Five years ago, when the school had a particularly large and athletic class of eighth-grade boys coming up, Lande decided to apply for varsity league membership again.

"I knew we'd be good enough to compete by the time they got older," he says.

It wasn't a popular decision in the community. When North River had returned to varsity play for two years in the late 1970s, it hadn't gone well.

"They got clobbered badly every game," says John Barnes, coach of the 1966 state-tourney team and North River's unofficial historian. Playing against teams from schools many times larger, he says, "They just couldn't compete."

And North River Road residents hadn't forgotten that debacle.

"I was hated by much of the community," Lande recalls of the response to his decision. "I was nearly vilified by a lot of people."

The Mustangs' first year on varsity (2004-05) didn't help matters.

"My freshman year, everybody beat us by over 20, a lot of them by more than that," says Loren Pickering, a senior this season and North River's leading scorer and rebounder. The Mustangs had only six players, and they finished several games with just four after two had fouled out.

The next year, North River lost every game again.

●●●

Through it all, though, the Mustangs remained positive. To hear it from people who deal with them on the basketball court, North River's players sound like the very embodiment of sportsmanship, decency and class.

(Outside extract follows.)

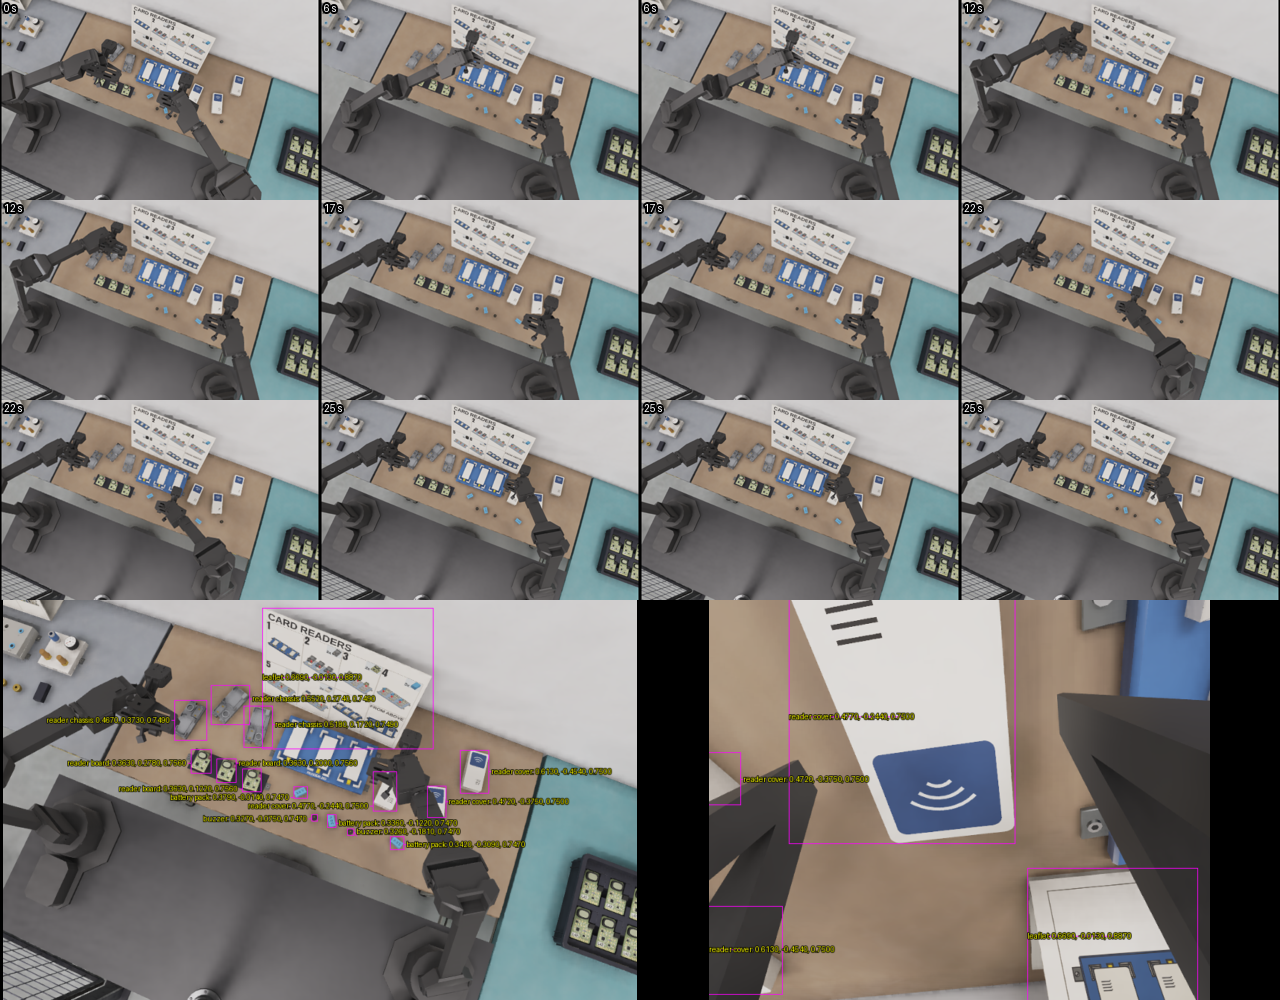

Photography teacher Donna Rager was standing beside superintendent Dave Pickering and his wife -- Loren Pickering's parents -- after a home game against Oakville when two game officials walked over to shake the Pickerings' hands.

"They told them, 'Your son is the nicest kid we encounter anywhere,'" Rager says. "I just thought that was a terrific endorsement."

 
TJ MULLINAX/Yakima Herald-Republic

The refs aren't alone in that assessment, nor is Pickering the only Mustang held in that esteem.

"They're all just like that," says Berg, the Oakville coach. "All clean-cut, polite, respectful. It's hard to find that nowadays."

What is not hard to find these days is North River fans.

The Mustangs won five games last year, and that tiny little gymnasium in Brooklyn began to fill up. This year, the Mustangs won six of their nine home games, in front of crowds that sometimes neared 150 people.

That may not sound like a lot until you see that tiny gym and realize that front-row spectators who stretch out their legs run the risk of tripping a player on the court. Or until you remember that the Mustangs' nine-player roster comprises three-quarters of the boys in their high school.

After the Mustangs earned their trip to state with a district semifinal victory over Oakville, Barnes and five of his players on North River's 1966 state team came to watch them in their district final, a 49-43 loss to Lake Quinault.

After the game, the players had their pictures taken with the players from 1966. They were two teams that had each brought joy and athletic glory to North River Road, to Brooklyn and the memory of what once was.

Their town no longer exists, but some good things never die.